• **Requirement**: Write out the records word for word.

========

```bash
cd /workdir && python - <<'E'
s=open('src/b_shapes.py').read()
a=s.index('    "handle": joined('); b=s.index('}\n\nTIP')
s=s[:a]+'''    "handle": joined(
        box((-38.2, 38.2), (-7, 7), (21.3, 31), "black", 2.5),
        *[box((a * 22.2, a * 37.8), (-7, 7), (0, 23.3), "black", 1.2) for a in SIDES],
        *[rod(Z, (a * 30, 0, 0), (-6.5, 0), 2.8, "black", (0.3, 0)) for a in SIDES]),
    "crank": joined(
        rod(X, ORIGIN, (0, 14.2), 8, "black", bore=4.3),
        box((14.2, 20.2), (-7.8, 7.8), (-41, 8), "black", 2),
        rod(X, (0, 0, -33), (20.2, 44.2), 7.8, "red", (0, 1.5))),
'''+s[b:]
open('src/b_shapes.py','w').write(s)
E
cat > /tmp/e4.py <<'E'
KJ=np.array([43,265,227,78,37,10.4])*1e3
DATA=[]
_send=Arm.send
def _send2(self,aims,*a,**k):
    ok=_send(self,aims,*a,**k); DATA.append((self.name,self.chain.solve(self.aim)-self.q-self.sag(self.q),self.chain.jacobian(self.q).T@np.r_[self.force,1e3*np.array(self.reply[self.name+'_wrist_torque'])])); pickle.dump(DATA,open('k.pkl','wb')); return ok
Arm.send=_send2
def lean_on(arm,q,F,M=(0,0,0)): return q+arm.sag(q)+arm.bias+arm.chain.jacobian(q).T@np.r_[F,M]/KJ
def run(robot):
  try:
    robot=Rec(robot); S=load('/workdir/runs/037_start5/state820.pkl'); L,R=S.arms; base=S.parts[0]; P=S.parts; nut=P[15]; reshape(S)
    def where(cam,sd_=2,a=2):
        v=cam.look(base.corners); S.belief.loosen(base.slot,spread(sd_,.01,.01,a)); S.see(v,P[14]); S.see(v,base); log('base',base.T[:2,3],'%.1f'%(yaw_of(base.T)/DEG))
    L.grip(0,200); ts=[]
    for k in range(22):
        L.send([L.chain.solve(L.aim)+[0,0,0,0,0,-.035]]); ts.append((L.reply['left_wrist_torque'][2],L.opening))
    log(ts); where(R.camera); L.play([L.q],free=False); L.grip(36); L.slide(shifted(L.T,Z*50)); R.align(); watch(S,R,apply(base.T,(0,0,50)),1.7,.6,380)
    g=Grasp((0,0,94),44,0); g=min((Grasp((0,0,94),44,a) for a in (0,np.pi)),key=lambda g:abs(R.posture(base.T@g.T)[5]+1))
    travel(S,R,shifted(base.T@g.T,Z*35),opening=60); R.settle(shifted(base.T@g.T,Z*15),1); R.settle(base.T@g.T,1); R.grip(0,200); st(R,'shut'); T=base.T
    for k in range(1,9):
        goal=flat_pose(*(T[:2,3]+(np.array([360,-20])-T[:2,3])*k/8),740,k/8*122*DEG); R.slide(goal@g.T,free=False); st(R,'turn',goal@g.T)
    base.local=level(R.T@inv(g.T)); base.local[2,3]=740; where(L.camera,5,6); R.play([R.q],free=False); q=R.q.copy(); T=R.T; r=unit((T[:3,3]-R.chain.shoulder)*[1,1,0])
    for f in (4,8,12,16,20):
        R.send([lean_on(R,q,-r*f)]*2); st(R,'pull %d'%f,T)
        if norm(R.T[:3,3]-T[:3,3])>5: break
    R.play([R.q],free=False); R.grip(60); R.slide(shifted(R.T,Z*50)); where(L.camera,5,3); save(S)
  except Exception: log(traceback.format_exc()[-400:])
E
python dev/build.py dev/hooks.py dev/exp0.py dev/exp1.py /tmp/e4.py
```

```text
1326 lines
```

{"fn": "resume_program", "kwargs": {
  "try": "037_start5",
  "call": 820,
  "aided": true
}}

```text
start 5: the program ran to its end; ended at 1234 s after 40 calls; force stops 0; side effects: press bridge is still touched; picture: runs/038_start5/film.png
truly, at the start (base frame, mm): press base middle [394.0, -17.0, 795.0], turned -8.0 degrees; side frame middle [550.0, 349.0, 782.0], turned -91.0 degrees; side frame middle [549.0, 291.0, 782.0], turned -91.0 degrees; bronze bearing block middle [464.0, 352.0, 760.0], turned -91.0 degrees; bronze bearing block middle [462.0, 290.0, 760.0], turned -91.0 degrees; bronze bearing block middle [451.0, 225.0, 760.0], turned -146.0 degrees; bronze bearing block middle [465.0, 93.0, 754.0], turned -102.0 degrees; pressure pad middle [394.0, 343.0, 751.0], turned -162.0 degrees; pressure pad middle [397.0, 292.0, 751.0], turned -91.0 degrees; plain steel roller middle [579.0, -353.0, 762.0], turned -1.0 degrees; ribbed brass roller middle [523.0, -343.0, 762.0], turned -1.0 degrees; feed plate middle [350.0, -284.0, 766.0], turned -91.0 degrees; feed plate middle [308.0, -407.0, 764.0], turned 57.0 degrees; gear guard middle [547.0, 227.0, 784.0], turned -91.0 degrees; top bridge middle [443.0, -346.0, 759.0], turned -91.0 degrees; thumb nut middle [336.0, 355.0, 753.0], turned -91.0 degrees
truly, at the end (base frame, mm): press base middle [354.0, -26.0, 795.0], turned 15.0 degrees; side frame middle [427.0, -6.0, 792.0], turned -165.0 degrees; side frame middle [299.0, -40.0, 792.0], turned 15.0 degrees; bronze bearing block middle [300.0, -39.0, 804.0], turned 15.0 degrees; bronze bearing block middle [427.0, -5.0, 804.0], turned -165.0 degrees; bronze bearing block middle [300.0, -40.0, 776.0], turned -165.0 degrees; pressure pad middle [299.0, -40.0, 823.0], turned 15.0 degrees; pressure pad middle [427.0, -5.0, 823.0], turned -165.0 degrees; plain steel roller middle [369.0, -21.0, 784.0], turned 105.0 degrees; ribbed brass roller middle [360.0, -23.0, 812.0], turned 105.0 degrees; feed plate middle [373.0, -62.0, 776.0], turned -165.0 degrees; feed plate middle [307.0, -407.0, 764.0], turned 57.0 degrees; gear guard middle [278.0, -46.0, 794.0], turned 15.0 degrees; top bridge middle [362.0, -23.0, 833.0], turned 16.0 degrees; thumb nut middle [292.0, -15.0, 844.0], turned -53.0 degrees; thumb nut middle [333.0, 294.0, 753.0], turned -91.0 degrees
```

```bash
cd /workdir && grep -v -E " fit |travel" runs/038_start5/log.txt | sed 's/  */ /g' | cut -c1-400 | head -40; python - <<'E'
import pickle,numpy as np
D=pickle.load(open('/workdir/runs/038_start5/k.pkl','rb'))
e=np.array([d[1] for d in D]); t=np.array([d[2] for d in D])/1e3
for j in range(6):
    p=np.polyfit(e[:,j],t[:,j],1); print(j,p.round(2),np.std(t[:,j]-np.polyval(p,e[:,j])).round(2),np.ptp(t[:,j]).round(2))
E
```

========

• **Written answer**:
```bash
cd /workdir && python - <<'E'
s=open('src/b_shapes.py').read()
a=s.index('    "handle": joined('); b=s.index('}\n\nTIP')
s=s[:a]+'''    "handle": joined(
        box((-38.2, 38.2), (-7, 7), (21.3, 31), "black", 2.5),
        *[box((a * 22.2, a * 37.8), (-7, 7), (0, 23.3), "black", 1.2) for a in SIDES],
        *[rod(Z, (a * 30, 0, 0), (-6.5, 0), 2.8, "black", (0.3, 0)) for a in SIDES]),
    "crank": joined(
        rod(X, ORIGIN, (0, 14.2), 8, "black", bore=4.3),
        box((14.2, 20.2), (-7.8, 7.8), (-41, 8), "black", 2),
        rod(X, (0, 0, -33), (20.2, 44.2), 7.8, "red", (0, 1.5))),
'''+s[b:]
open('src/b_shapes.py','w').write(s)
E
cat > /tmp/e4.py <<'E'
KJ=np.array([43,265,227,78,37,10.4])*1e3
DATA=[]
_send=Arm.send
def _send2(self,aims,*a,**k):
    ok=_send(self,aims,*a,**k); DATA.append((self.name,self.chain.solve(self.aim)-self.q-self.sag(self.q),self.chain.jacobian(self.q).T@np.r_[self.force,1e3*np.array(self.reply[self.name+'_wrist_torque'])])); pickle.dump(DATA,open('k.pkl','wb')); return ok
Arm.send=_send2
def lean_on(arm,q,F,M=(0,0,0)): return q+arm.sag(q)+arm.bias+arm.chain.jacobian(q).T@np.r_[F,M]/KJ
def run(robot):
  try:
    robot=Rec(robot); S=load('/workdir/runs/037_start5/state820.pkl'); L,R=S.arms; base=S.parts[0]; P=S.parts; nut=P[15]; reshape(S)
    def where(cam,sd_=2,a=2):
        v=cam.look(base.corners); S.belief.loosen(base.slot,spread(sd_,.01,.01,a)); S.see(v,P[14]); S.see(v,base); log('base',base.T[:2,3],'%.1f'%(yaw_of(base.T)/DEG))
    L.grip(0,200); ts=[]
    for k in range(22):
        L.send([L.chain.solve(L.aim)+[0,0,0,0,0,-.035]]); ts.append((L.reply['left_wrist_torque'][2],L.opening))
    log(ts); where(R.camera); L.play([L.q],free=False); L.grip(36); L.slide(shifted(L.T,Z*50)); R.align(); watch(S,R,apply(base.T,(0,0,50)),1.7,.6,380)
    g=Grasp((0,0,94),44,0); g=min((Grasp((0,0,94),44,a) for a in (0,np.pi)),key=lambda g:abs(R.posture(base.T@g.T)[5]+1))
    travel(S,R,shifted(base.T@g.T,Z*35),opening=60); R.settle(shifted(base.T@g.T,Z*15),1); R.settle(base.T@g.T,1); R.grip(0,200); st(R,'shut'); T=base.T
    for k in range(1,9):
        goal=flat_pose(*(T[:2,3]+(np.array([360,-20])-T[:2,3])*k/8),740,k/8*122*DEG); R.slide(goal@g.T,free=False); st(R,'turn',goal@g.T)
    base.local=level(R.T@inv(g.T)); base.local[2,3]=740; where(L.camera,5,6); R.play([R.q],free=False); q=R.q.copy(); T=R.T; r=unit((T[:3,3]-R.chain.shoulder)*[1,1,0])
    for f in (4,8,12,16,20):
        R.send([lean_on(R,q,-r*f)]*2); st(R,'pull %d'%f,T)
        if norm(R.T[:3,3]-T[:3,3])>5: break
    R.play([R.q],free=False); R.grip(60); R.slide(shifted(R.T,Z*50)); where(L.camera,5,3); save(S)
  except Exception: log(traceback.format_exc()[-400:])
E
python dev/build.py dev/hooks.py dev/exp0.py dev/exp1.py /tmp/e4.py
```

```text
1326 lines
```

{"fn": "resume_program", "kwargs": {
  "try": "037_start5",
  "call": 820,
  "aided": true
}}

```text
start 5: the program ran to its end; ended at 1234 s after 40 calls; force stops 0; side effects: press bridge is still touched; picture: runs/038_start5/film.png
truly, at the start (base frame, mm): press base middle [394.0, -17.0, 795.0], turned -8.0 degrees; side frame middle [550.0, 349.0, 782.0], turned -91.0 degrees; side frame middle [549.0, 291.0, 782.0], turned -91.0 degrees; bronze bearing block middle [464.0, 352.0, 760.0], turned -91.0 degrees; bronze bearing block middle [462.0, 290.0, 760.0], turned -91.0 degrees; bronze bearing block middle [451.0, 225.0, 760.0], turned -146.0 degrees; bronze bearing block middle [465.0, 93.0, 754.0], turned -102.0 degrees; pressure pad middle [394.0, 343.0, 751.0], turned -162.0 degrees; pressure pad middle [397.0, 292.0, 751.0], turned -91.0 degrees; plain steel roller middle [579.0, -353.0, 762.0], turned -1.0 degrees; ribbed brass roller middle [523.0, -343.0, 762.0], turned -1.0 degrees; feed plate middle [350.0, -284.0, 766.0], turned -91.0 degrees; feed plate middle [308.0, -407.0, 764.0], turned 57.0 degrees; gear guard middle [547.0, 227.0, 784.0], turned -91.0 degrees; top bridge middle [443.0, -346.0, 759.0], turned -91.0 degrees; thumb nut middle [336.0, 355.0, 753.0], turned -91.0 degrees
truly, at the end (base frame, mm): press base middle [354.0, -26.0, 795.0], turned 15.0 degrees; side frame middle [427.0, -6.0, 792.0], turned -165.0 degrees; side frame middle [299.0, -40.0, 792.0], turned 15.0 degrees; bronze bearing block middle [300.0, -39.0, 804.0], turned 15.0 degrees; bronze bearing block middle [427.0, -5.0, 804.0], turned -165.0 degrees; bronze bearing block middle [300.0, -40.0, 776.0], turned -165.0 degrees; pressure pad middle [299.0, -40.0, 823.0], turned 15.0 degrees; pressure pad middle [427.0, -5.0, 823.0], turned -165.0 degrees; plain steel roller middle [369.0, -21.0, 784.0], turned 105.0 degrees; ribbed brass roller middle [360.0, -23.0, 812.0], turned 105.0 degrees; feed plate middle [373.0, -62.0, 776.0], turned -165.0 degrees; feed plate middle [307.0, -407.0, 764.0], turned 57.0 degrees; gear guard middle [278.0, -46.0, 794.0], turned 15.0 degrees; top bridge middle [362.0, -23.0, 833.0], turned 16.0 degrees; thumb nut middle [292.0, -15.0, 844.0], turned -53.0 degrees; thumb nut middle [333.0, 294.0, 753.0], turned -91.0 degrees
```

```bash
cd /workdir && grep -v -E " fit |travel" runs/038_start5/log.txt | sed 's/  */ /g' | cut -c1-400 | head -40; python - <<'E'
import pickle,numpy as np
D=pickle.load(open('/workdir/runs/038_start5/k.pkl','rb'))
e=np.array([d[1] for d in D]); t=np.array([d[2] for d in D])/1e3
for j in range(6):
    p=np.polyfit(e[:,j],t[:,j],1); print(j,p.round(2),np.std(t[:,j]-np.polyval(p,e[:,j])).round(2),np.ptp(t[:,j]).round(2))
E
```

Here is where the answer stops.